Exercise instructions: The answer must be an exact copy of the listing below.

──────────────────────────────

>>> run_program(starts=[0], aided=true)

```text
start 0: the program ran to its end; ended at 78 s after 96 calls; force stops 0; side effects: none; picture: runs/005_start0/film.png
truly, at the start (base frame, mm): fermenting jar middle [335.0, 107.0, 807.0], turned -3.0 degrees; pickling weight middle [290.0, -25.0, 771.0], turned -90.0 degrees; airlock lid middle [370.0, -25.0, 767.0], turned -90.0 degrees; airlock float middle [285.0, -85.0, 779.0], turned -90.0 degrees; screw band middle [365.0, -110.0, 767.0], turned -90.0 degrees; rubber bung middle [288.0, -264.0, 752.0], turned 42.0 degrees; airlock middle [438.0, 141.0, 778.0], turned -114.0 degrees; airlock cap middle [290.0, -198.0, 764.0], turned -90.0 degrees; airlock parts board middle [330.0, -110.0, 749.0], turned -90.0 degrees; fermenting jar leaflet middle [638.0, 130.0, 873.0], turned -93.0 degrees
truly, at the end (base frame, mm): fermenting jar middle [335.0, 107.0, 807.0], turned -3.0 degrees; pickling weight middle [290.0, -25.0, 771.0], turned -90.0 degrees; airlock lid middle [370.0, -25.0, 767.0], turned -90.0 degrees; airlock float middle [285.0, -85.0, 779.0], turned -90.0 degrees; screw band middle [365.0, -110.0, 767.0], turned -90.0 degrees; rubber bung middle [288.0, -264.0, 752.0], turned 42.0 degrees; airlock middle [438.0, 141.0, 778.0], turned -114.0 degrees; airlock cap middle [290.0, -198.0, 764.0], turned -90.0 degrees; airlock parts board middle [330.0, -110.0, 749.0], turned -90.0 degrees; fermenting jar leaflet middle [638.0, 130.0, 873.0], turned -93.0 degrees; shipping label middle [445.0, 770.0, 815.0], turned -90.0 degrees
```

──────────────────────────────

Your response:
>>> run_program(starts=[0], aided=true)

```text
start 0: the program ran to its end; ended at 78 s after 96 calls; force stops 0; side effects: none; picture: runs/005_start0/film.png
truly, at the start (base frame, mm): fermenting jar middle [335.0, 107.0, 807.0], turned -3.0 degrees; pickling weight middle [290.0, -25.0, 771.0], turned -90.0 degrees; airlock lid middle [370.0, -25.0, 767.0], turned -90.0 degrees; airlock float middle [285.0, -85.0, 779.0], turned -90.0 degrees; screw band middle [365.0, -110.0, 767.0], turned -90.0 degrees; rubber bung middle [288.0, -264.0, 752.0], turned 42.0 degrees; airlock middle [438.0, 141.0, 778.0], turned -114.0 degrees; airlock cap middle [290.0, -198.0, 764.0], turned -90.0 degrees; airlock parts board middle [330.0, -110.0, 749.0], turned -90.0 degrees; fermenting jar leaflet middle [638.0, 130.0, 873.0], turned -93.0 degrees
truly, at the end (base frame, mm): fermenting jar middle [335.0, 107.0, 807.0], turned -3.0 degrees; pickling weight middle [290.0, -25.0, 771.0], turned -90.0 degrees; airlock lid middle [370.0, -25.0, 767.0], turned -90.0 degrees; airlock float middle [285.0, -85.0, 779.0], turned -90.0 degrees; screw band middle [365.0, -110.0, 767.0], turned -90.0 degrees; rubber bung middle [288.0, -264.0, 752.0], turned 42.0 degrees; airlock middle [438.0, 141.0, 778.0], turned -114.0 degrees; airlock cap middle [290.0, -198.0, 764.0], turned -90.0 degrees; airlock parts board middle [330.0, -110.0, 749.0], turned -90.0 degrees; fermenting jar leaflet middle [638.0, 130.0, 873.0], turned -93.0 degrees; shipping label middle [445.0, 770.0, 815.0], turned -90.0 degrees
```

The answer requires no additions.